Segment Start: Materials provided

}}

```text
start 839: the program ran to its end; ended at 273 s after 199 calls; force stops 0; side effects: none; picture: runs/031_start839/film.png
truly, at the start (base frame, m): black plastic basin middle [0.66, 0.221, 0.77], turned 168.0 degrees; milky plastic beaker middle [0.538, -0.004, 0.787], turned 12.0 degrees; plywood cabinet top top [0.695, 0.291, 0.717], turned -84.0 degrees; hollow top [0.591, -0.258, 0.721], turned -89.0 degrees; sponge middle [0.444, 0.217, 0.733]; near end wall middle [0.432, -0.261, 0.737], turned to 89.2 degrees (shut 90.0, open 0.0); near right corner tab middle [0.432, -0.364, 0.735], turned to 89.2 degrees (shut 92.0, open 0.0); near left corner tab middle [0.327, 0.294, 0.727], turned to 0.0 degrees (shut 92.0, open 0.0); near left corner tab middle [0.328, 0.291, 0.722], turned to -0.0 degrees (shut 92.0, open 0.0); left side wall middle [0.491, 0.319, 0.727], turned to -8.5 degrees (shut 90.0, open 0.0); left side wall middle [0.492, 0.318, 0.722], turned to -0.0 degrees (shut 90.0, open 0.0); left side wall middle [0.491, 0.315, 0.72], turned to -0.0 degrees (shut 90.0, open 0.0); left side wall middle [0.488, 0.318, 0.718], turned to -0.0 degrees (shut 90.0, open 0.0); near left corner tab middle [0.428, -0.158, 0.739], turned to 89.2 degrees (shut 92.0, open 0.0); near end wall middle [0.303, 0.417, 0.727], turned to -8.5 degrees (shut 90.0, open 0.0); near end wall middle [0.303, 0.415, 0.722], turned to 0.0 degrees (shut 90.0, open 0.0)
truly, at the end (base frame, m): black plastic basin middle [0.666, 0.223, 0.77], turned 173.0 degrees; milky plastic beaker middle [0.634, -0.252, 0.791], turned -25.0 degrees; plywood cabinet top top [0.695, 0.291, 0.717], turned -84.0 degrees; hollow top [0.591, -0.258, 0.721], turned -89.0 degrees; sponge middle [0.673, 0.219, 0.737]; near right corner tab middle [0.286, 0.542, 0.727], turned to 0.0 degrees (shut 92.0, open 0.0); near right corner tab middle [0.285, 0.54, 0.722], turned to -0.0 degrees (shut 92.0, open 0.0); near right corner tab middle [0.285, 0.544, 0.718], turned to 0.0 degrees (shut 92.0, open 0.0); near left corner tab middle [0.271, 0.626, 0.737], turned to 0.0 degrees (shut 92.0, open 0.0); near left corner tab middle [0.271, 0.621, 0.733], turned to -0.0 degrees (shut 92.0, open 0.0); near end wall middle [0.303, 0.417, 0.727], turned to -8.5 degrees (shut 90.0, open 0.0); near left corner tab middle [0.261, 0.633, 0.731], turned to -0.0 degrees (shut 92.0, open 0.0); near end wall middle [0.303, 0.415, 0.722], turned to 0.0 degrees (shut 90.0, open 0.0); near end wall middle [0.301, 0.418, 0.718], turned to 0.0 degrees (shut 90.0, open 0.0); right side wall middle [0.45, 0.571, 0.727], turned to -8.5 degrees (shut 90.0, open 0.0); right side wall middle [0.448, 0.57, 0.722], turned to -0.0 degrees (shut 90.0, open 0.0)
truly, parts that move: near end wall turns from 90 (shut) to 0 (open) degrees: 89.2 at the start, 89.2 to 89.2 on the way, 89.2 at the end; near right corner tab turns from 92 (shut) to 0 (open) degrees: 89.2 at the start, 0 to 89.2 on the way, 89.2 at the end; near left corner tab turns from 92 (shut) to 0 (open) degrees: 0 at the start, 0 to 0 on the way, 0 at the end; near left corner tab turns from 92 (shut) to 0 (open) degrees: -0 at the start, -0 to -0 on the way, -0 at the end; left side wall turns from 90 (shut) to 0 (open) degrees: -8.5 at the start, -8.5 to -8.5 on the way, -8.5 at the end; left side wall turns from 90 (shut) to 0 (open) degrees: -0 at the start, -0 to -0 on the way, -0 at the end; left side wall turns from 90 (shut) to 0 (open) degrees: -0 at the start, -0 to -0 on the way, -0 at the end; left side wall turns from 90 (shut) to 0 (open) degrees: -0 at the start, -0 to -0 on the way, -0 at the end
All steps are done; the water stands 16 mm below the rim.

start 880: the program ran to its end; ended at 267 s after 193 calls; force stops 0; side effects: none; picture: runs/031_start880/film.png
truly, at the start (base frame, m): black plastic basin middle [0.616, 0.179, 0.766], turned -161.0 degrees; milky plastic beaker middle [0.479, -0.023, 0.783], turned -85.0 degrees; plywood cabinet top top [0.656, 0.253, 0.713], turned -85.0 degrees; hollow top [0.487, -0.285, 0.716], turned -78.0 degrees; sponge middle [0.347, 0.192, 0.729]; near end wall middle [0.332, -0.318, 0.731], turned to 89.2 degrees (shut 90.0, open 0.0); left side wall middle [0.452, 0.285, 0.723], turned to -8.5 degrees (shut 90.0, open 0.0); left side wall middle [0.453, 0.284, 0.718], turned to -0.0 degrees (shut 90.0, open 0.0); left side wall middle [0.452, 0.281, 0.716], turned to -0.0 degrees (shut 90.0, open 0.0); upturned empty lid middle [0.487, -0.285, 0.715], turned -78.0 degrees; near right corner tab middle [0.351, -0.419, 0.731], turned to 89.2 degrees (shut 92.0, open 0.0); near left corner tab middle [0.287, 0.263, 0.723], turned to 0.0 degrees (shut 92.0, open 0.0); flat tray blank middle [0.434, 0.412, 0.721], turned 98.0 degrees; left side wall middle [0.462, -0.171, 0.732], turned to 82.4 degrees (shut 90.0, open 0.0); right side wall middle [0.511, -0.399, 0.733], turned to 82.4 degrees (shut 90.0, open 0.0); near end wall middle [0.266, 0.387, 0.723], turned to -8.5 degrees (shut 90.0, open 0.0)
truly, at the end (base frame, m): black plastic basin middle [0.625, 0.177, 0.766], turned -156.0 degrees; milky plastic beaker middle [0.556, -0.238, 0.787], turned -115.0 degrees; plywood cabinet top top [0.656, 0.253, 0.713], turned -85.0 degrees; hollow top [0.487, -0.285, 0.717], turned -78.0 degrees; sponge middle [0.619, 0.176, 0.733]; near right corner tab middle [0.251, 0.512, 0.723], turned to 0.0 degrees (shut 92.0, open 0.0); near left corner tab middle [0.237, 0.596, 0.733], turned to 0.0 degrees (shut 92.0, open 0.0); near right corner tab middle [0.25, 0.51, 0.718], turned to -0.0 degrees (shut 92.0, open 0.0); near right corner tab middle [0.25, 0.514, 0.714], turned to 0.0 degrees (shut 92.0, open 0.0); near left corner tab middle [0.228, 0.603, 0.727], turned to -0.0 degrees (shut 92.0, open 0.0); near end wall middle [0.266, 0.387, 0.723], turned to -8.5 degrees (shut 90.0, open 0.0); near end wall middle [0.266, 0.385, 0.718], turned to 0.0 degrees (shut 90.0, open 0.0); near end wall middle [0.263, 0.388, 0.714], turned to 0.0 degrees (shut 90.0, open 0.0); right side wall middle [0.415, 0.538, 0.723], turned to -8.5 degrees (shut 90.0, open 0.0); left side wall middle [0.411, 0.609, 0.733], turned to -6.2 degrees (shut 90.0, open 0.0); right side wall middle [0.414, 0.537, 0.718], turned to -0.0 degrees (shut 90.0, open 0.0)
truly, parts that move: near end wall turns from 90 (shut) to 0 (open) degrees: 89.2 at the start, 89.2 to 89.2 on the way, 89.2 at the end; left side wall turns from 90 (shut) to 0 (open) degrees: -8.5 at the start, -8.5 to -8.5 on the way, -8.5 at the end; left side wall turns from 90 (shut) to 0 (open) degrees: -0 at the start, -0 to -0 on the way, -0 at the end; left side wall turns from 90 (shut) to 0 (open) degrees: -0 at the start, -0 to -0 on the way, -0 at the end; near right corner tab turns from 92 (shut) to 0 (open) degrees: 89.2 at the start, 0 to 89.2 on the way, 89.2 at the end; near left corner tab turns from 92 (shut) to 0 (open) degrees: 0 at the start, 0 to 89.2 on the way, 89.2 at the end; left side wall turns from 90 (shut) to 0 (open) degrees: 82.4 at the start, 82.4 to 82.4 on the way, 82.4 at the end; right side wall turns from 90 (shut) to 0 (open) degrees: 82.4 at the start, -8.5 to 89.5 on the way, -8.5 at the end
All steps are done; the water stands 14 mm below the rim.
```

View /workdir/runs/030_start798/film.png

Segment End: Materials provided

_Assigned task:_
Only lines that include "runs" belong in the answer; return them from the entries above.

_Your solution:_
start 839: the program ran to its end; ended at 273 s after 199 calls; force stops 0; side effects: none; picture: runs/031_start839/film.png
start 880: the program ran to its end; ended at 267 s after 193 calls; force stops 0; side effects: none; picture: runs/031_start880/film.png
View /workdir/runs/030_start798/film.png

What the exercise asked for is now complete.